The first reason should, in time, lead to a lower incidence of arbitration clauses—even those that are imposed, for all practical purposes, unilaterally—because they would not be paying for themselves. I would like to pause for a moment on the second reason, because the Supreme Court went against the grain in this area and issued a decision that tends to make arbitration a bit less popular. That decision was Hall Street Associates, L.L.C. v. Mattel, Inc.21

In Hall Street, the Court considered the question whether the parties to a contract (there, a lease) have the option of crafting a procedure that is a hybrid of arbitration and litigation. Normally, the choice is binary: either one is litigating in court, using court procedures, and taking advantage of whatever appellate review opportunities exist; or one is engaged in arbitration, in which court involvement is severely limited by the grounds for confirmation, vacatur, or modification listed in FAA sections 10 and 11. The parties in Hall Street wanted the best of both worlds, and so they drafted an arbitration agreement with the following clause:

[t]he United States District Court for the District of Oregon may enter judgment upon any award, either by confirming the award or by vacating, modifying or correcting the award.

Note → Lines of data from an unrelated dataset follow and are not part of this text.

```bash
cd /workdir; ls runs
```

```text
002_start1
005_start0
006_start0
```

The Court shall vacate, modify or correct any award: (i) where the arbitrator’s findings of facts are not supported by substantial evidence, or (ii) where the arbitrator’s conclusions of law are erroneous.22

In typical FAA review, courts definitely do not review the arbitrator’s findings of fact for correctness, whether under a substantial-evidence test or any other. Indeed, in the Seventh Circuit we have even eschewed review for “manifest disregard of the law,” on the theory that this does not appear in the FAA and that it is hard to give any clear meaning to it.23

Hall Street argued before the Supreme Court that the FAA’s procedural and substantive grounds for judicial confirmation or review of an arbitral award were nonexclusive, but the Court was not persuaded. Hall Street also argued that, if arbitration is a creature of contract (as all agree it is), then there is no reason why the parties should not be able to specify how far arbitration will go, and at what point the regular courts should re-enter the picture. Again, the Court wasn’t buying it. The central question was whether “the FAA has textual features at odds with enforcing a contract to expand judicial review following the arbitration,”24 and the Court concluded that it does. Everything listed in section 10 and 11 reflects extreme malfunctions in the arbitral process, and so once again the rule of ejusdem generis compelled a finding that “softer” flaws could not be corrected.

By erecting such a high wall between arbitral and judicial procedures, the Court may well have been respecting the language of the FAA. But it also appears to have caused some parties to re-think the desirability of arbitration, given the attractiveness of the option of a second bite at the apple. Some have turned to mediation in lieu of arbitration; others may be litigating. Many, of course, are still arbitrating. For that reason, courts have also been called on to consider restrictions on the arbitral process itself. The restriction that has received the most attention is the one to which I now turn: class or collective arbitration. I mention this as a lead-in to a recent decision of the Seventh Circuit—one that I happened to author.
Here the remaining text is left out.